Indicators and weighting of patient behavior and the score for each response.
Scoring system: The results ranged from −16 to +16. Nurses completed these indicators at the end of each visit using the specific software system.
Behavior evaluation: To assess patient behavior during teledentistry activities we also used the same five key questions that were developed in the previous study 8 : Does the patient fear the electric toothbrush? Does the patient bite the camera? Does the patient have difficulty keeping their mouth open? Is the patient resistant? Is the patient cooperative? These questions were selected as they were potential obstacles to the successful completion of the procedure. The fear of toothbrushes was included because the intra-oral camera resembles an electric toothbrush in appearance. The one on biting and the one on keeping the mouth open were monitored as such behaviors could negatively affect the teleconsultation and the treatment by the dentist. The resistance and the cooperation of the patient were recorded to have the feedback from the health professional who recorded the video.
These questions aimed to evaluate the acceptability of the camera usage and to anticipate potential care needs.
Time measurement: At the end of each visit, nurses were also required to record in the software the time spent with the patient. We monitored this indicator because it was always a question from the policymakers and the medico-social facilities’ director. The time spent by nurses to record data should be transferred into salary money. This indicator was very relevant.
Additional medical data collection: Other data collected in the medical record by the nurse included type of disability (psychiatric, mental, or multiple disabilities), epilepsy, bruxism, swallowing disorders, and salivation disorders.
Teledentist analysis and diagnosis: The teledentist analyzed the data and performed a diagnosis that included tooth-by-tooth diagnosis using the CAST classification, 11 presence of plaque or tartar, need for care, urgency level of required care, 12 and type of care to consider: private dentist, specialist dentist, and general anesthesia.
Additionally, the teledentist evaluated the quality of videos taken by the nurse (poor, good, or excellent) and the feasibility of the diagnosis (impossible, partial, or complete).
Facilities inclusion criteria: All medico-social institutions contracted with Montpellier University Hospital for teledentistry activities and using the e-DENT system were included. The study encompassed 27 facilities, categorized based on the type of disability/state: 4 long-term care homes for the elderly, 3 facilities for children with disabilities, facilities where people with low facilities leave, 8 medicalized reception centers for people with middle disabilities, specialized medicalized reception centers for people with high disabilities.
Patients inclusion criteria: Inclusion criteria were residency in a contracted facility and consent to teledentistry activities and the study.
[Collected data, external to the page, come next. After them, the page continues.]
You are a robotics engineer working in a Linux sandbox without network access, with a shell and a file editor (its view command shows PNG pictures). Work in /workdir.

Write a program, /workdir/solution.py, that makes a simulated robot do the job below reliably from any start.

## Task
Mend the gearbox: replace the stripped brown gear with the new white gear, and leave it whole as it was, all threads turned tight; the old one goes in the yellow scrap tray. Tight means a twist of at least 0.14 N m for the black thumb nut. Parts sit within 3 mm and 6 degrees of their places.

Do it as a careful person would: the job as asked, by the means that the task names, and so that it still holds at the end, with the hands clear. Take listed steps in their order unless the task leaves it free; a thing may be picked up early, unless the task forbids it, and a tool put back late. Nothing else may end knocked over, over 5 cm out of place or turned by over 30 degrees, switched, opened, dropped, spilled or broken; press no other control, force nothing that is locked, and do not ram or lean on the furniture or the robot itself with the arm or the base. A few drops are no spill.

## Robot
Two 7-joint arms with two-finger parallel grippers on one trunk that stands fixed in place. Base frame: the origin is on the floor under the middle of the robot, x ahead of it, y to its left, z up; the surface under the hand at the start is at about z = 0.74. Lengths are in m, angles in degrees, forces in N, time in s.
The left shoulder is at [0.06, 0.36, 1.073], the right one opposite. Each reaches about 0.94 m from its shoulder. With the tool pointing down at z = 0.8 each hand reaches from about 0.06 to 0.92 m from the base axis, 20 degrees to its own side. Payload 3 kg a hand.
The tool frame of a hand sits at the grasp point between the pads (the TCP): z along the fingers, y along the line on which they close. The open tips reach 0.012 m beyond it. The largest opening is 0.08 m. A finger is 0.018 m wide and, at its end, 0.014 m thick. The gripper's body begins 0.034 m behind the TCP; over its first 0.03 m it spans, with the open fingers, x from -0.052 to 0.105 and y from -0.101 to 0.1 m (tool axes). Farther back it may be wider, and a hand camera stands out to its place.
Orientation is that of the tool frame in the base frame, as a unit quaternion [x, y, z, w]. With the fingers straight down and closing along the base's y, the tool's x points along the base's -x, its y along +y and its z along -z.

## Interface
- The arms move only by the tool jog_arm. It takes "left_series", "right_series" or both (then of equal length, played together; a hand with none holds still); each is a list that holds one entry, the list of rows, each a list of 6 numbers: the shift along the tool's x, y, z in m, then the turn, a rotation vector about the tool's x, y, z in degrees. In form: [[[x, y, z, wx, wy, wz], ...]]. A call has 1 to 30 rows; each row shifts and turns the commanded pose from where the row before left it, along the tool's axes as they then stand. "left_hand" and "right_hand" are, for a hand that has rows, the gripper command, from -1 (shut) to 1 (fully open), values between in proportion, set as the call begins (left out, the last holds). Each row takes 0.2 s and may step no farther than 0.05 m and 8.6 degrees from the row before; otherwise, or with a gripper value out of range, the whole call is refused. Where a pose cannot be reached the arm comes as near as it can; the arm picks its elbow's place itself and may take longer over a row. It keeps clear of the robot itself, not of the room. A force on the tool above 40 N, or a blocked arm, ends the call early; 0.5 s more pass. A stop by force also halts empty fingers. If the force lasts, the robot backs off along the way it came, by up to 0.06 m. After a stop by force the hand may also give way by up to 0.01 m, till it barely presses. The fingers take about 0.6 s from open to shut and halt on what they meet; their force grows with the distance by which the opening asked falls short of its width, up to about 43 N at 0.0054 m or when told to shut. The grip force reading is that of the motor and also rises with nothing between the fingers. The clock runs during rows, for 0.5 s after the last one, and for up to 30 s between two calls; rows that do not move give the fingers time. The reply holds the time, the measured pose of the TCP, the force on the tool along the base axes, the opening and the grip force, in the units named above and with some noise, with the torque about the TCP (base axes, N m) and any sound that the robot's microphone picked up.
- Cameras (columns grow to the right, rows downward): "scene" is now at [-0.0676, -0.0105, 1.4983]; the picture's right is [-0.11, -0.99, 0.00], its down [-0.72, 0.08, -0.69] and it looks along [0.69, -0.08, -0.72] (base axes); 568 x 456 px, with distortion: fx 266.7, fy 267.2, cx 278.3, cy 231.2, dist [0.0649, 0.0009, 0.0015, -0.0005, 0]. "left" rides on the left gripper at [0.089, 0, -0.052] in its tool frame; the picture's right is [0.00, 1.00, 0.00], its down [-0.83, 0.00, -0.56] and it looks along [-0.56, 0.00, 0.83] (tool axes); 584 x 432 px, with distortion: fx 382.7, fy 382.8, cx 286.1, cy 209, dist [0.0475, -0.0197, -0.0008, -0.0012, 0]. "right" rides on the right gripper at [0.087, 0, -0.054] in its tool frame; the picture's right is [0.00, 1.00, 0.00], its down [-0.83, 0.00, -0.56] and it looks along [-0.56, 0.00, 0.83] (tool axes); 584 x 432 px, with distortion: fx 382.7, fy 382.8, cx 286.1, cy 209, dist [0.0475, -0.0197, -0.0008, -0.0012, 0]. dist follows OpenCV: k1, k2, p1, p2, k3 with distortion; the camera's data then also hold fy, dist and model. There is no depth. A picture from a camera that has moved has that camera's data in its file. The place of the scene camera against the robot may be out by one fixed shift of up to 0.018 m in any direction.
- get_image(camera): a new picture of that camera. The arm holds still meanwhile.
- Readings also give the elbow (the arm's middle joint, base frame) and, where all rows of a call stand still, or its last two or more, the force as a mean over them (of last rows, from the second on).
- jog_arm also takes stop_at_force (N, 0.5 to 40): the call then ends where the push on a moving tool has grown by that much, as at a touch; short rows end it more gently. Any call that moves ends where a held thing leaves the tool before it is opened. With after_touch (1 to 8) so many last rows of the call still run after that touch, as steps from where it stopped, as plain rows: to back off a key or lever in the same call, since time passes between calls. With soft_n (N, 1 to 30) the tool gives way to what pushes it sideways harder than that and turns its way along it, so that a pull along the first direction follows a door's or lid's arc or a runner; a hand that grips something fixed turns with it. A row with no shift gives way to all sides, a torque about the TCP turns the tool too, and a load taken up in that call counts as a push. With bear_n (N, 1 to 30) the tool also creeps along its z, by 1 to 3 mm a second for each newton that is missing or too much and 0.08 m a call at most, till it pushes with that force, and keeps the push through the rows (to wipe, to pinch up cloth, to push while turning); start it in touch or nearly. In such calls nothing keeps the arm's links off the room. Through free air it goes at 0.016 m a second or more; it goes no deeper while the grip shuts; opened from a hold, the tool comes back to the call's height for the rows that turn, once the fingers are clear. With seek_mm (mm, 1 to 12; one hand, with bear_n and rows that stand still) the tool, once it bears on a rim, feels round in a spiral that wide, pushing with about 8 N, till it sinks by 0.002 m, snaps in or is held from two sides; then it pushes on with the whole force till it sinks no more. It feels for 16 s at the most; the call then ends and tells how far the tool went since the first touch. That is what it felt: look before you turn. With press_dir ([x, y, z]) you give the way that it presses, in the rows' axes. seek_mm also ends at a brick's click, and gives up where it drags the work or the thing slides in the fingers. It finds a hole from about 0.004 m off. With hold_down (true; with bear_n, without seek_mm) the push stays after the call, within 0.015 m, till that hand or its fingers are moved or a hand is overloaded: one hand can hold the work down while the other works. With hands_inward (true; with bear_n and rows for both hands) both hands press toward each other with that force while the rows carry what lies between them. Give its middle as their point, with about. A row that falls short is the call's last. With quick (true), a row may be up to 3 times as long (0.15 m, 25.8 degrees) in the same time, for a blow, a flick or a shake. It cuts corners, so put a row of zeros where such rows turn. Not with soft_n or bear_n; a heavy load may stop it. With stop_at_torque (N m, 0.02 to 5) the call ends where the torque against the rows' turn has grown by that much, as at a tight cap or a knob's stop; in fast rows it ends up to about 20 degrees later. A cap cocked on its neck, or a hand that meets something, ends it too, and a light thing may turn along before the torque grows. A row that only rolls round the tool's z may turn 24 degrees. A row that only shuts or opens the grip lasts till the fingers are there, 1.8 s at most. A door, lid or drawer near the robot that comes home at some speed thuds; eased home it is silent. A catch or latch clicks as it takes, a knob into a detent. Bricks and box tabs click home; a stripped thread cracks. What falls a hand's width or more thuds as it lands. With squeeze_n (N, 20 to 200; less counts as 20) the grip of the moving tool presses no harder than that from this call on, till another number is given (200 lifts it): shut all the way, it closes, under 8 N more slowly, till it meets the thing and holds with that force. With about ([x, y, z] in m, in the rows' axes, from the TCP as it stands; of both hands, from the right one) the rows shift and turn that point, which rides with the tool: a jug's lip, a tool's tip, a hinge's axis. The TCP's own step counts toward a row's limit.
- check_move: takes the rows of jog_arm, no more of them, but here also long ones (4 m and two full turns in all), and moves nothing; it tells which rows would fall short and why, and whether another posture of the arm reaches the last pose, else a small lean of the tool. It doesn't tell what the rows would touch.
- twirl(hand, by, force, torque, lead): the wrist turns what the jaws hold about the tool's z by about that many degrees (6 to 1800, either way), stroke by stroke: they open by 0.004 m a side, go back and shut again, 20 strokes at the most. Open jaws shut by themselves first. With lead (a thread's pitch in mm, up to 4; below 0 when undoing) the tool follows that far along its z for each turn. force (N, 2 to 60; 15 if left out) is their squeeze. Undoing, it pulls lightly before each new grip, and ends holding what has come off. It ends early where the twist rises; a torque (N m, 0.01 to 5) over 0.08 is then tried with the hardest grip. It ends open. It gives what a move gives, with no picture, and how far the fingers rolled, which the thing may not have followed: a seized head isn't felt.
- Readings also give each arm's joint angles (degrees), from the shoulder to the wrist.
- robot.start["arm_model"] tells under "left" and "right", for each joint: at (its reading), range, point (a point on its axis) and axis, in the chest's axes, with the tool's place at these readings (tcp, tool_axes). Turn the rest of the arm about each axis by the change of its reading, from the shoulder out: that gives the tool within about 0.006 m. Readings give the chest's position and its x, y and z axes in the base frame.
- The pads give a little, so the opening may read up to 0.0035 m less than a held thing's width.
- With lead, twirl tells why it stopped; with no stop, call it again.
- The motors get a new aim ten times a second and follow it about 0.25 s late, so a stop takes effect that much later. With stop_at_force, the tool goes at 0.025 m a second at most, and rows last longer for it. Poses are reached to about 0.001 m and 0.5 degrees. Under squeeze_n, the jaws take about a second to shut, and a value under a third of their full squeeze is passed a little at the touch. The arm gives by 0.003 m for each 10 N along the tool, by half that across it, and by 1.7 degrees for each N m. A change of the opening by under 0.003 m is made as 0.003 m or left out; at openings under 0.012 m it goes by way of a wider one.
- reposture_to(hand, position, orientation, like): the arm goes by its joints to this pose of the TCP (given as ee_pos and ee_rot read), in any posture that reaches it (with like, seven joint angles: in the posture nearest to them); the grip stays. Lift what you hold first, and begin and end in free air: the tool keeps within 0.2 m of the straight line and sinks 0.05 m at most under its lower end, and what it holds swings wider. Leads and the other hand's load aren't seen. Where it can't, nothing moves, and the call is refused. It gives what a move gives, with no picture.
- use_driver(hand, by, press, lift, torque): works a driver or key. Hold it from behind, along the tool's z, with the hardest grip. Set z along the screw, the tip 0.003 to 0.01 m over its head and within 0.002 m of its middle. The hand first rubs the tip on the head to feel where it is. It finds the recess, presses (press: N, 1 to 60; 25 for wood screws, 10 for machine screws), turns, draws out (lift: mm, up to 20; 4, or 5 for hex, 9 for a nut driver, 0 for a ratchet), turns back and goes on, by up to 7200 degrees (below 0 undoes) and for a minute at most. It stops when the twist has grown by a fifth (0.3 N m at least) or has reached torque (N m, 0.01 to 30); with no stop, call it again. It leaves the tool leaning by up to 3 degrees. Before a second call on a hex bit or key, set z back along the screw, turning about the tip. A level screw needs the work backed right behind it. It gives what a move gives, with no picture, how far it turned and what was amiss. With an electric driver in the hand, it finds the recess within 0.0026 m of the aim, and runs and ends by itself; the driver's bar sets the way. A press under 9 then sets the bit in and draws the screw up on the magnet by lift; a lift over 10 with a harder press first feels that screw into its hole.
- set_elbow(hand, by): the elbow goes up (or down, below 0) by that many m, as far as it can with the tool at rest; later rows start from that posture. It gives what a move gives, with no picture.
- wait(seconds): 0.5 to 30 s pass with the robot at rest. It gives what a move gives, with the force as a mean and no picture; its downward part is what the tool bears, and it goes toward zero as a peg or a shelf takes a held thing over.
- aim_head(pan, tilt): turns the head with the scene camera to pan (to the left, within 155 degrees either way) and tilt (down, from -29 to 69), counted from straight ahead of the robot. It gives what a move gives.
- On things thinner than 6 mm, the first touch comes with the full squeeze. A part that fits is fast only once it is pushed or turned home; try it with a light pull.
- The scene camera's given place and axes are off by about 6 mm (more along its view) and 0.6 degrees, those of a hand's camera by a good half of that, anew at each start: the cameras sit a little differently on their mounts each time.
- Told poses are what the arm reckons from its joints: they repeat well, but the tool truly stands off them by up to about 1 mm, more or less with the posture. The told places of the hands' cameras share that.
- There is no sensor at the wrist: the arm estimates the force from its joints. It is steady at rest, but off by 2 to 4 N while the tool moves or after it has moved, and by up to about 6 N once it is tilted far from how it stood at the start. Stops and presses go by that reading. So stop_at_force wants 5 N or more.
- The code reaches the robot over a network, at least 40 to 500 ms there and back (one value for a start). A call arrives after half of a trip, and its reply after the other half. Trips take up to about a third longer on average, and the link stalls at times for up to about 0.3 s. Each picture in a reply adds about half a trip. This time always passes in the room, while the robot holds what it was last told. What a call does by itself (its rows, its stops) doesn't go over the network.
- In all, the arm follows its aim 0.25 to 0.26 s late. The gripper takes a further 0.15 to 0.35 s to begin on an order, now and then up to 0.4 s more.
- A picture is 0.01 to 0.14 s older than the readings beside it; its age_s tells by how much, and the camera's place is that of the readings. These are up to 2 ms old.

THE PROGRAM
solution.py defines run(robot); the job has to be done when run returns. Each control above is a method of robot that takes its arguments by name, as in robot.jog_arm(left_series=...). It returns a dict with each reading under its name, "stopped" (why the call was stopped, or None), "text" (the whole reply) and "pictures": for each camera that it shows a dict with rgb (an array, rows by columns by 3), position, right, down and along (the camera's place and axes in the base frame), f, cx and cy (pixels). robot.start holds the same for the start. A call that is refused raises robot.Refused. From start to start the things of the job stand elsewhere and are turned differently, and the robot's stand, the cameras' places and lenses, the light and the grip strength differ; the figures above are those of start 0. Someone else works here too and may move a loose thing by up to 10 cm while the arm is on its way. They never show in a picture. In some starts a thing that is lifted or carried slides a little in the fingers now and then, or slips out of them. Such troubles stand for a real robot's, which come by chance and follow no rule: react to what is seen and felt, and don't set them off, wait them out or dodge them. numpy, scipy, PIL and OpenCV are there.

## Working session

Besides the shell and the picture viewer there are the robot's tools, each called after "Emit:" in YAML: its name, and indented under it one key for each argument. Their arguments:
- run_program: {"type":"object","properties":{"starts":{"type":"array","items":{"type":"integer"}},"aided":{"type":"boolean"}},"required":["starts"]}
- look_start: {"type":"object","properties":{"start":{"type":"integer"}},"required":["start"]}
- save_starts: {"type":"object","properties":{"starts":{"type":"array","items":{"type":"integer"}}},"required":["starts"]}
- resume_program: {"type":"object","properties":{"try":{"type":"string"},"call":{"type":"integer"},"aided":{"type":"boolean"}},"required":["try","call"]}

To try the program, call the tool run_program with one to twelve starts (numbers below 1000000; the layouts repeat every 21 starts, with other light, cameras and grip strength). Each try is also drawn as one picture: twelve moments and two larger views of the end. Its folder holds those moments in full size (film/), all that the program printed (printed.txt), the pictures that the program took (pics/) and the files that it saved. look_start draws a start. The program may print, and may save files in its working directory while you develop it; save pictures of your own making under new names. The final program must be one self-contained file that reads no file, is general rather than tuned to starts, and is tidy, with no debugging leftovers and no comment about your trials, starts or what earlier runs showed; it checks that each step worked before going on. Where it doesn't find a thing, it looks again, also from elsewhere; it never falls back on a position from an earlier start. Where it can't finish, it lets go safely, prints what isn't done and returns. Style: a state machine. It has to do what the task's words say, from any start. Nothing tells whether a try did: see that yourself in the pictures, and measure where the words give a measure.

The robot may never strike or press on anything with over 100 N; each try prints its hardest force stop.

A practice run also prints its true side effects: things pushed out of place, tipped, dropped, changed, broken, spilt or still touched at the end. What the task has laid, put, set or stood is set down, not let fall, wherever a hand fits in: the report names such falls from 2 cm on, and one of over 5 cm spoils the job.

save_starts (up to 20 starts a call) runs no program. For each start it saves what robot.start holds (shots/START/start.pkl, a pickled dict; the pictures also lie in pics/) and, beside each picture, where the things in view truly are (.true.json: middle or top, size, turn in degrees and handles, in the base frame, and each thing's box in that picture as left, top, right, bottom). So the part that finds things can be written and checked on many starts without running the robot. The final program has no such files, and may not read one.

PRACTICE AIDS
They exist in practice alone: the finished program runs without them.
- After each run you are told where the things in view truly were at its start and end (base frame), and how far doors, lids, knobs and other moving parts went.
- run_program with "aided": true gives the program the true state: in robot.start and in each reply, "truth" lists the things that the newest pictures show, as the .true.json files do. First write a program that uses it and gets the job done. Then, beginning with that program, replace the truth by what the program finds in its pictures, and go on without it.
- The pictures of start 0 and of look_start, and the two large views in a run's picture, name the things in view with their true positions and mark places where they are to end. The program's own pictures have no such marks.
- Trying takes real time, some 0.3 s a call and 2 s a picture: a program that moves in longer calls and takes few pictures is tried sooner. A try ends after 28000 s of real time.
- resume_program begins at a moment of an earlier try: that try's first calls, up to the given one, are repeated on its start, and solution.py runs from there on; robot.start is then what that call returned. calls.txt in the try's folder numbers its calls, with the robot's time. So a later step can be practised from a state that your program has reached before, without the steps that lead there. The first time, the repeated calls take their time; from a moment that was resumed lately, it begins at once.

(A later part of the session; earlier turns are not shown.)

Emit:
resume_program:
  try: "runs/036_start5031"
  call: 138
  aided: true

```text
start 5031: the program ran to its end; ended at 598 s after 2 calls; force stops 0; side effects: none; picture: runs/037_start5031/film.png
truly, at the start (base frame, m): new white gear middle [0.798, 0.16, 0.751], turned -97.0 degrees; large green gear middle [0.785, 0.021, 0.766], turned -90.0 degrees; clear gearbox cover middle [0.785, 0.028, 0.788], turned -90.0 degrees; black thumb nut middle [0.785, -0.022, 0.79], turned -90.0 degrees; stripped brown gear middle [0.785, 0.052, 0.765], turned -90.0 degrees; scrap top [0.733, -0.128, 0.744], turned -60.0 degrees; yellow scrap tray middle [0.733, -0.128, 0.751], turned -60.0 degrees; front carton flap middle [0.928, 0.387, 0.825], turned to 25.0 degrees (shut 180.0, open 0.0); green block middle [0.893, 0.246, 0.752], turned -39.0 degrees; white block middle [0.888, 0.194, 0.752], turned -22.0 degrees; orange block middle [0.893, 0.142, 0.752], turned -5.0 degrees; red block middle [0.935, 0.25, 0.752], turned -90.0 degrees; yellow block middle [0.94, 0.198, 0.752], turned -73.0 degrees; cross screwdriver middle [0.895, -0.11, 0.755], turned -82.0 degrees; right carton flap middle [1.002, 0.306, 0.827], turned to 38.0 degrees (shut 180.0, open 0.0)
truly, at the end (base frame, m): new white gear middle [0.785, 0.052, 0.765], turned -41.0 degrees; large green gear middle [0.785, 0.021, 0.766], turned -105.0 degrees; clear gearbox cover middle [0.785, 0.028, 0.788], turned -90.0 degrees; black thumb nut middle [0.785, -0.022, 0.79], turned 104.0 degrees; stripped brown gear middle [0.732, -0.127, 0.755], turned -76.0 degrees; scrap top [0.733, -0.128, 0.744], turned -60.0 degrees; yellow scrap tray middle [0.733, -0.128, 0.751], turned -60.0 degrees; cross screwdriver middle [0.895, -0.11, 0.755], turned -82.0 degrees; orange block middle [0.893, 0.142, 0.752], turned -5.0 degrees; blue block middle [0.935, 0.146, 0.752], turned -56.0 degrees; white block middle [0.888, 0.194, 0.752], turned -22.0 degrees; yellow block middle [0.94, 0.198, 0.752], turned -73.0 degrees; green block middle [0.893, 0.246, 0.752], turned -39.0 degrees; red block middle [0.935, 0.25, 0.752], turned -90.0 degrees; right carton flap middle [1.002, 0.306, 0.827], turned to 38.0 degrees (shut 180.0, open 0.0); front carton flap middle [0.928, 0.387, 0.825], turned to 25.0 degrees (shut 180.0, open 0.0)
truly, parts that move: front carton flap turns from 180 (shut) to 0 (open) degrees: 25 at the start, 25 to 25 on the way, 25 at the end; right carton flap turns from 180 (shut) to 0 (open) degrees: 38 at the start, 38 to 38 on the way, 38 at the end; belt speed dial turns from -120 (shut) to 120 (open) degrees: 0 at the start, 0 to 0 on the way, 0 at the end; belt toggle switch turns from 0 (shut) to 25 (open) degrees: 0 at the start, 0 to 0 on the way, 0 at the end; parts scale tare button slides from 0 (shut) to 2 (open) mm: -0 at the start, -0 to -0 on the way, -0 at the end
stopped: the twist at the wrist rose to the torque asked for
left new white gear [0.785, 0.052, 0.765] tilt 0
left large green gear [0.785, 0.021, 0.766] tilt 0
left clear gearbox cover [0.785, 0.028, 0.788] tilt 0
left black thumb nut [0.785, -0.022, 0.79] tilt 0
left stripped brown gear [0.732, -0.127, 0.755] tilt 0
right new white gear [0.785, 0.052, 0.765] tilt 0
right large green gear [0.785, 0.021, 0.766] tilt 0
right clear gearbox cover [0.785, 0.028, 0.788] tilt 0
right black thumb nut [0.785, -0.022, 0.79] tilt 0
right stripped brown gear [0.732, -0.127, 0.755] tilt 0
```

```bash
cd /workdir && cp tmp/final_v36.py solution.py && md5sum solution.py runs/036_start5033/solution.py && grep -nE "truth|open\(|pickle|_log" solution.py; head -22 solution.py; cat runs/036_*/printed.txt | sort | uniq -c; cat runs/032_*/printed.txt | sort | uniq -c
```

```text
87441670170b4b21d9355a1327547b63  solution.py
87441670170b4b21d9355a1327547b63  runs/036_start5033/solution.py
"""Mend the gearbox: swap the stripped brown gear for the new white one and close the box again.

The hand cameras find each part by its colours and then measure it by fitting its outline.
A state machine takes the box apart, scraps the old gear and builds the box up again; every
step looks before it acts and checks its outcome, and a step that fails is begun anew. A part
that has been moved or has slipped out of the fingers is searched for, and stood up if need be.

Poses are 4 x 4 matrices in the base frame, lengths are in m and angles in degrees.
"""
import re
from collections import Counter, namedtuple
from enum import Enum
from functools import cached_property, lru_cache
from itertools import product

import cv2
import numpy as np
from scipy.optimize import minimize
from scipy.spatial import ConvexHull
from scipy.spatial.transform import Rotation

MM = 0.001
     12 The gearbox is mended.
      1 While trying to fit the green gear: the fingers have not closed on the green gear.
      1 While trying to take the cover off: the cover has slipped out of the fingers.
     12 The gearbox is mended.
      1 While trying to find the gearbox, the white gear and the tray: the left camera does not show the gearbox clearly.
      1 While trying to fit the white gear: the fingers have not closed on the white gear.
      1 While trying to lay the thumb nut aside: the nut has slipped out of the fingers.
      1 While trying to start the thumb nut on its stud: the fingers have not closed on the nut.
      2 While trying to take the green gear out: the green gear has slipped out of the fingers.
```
Exclusion criteria included refusal to consent, patient refusal despite legal representative approval, and medical team refusal due to patient health status.
Study intervention: Teledentistry procedures, as described in the introduction, were performed for all individuals within the participating facilities.
Statistical analysis
Continuous data were presented as medians with quartile ranges. Qualitative data were expressed as numbers and percentages.
The receiver operating characteristic 13 (ROC) curve is used to evaluate the performance of a binary classification model, using sensitivity and specificity. An ROC curve of the mood score for video quality prediction was drawn by plotting the sensitivity against the specificity of score results. The area under the ROC curve (AUC) was calculated along with its 95%CI was estimated. The threshold was determined with the Youden index to optimize both sensitivity and specificity. The statistical measures of the threshold performance (sensitivity, specificity) were calculated.
Mixed logistic regressions on video quality, diagnostic feasibility, behavior scores, and mixed linear regression on mood score were performed, with significant variables presented in multivariate analysis.
Statistical analyses were conducted using R (V.4.3.1)
Results
Description of the studied population: During the five-year analysis period, 682 patients received at least one telemedicine dental procedure (Figure 1). The gender distribution was 56% male (379) and 44% female (303). The patient categories were as follows: 6%) were dependent elderly persons; 10%) were children with disabilities; 4%) were adults with disabilities, of which: 4%) lived in low-disability life homes; 154 (22%) resided in medium-disability medicalized reception centers; 8%) were in high-disability specialized reception homes.

Inclusion flow.
A total of 1210 telemedicine dental procedures were performed on these 682 patients over the five years: 7.8%) had 2 telemedicine procedures; 95 (13.9% of the total and 24.1% of those who had 2) had 3; 32 (4.7% of the total and 33.7% of those who had 3) had 4; 7 (1% of the total and 21.9% of those who had 4) had 5.
The overall figures for inclusion and telemedicine procedure completion are summarized in Figure 2.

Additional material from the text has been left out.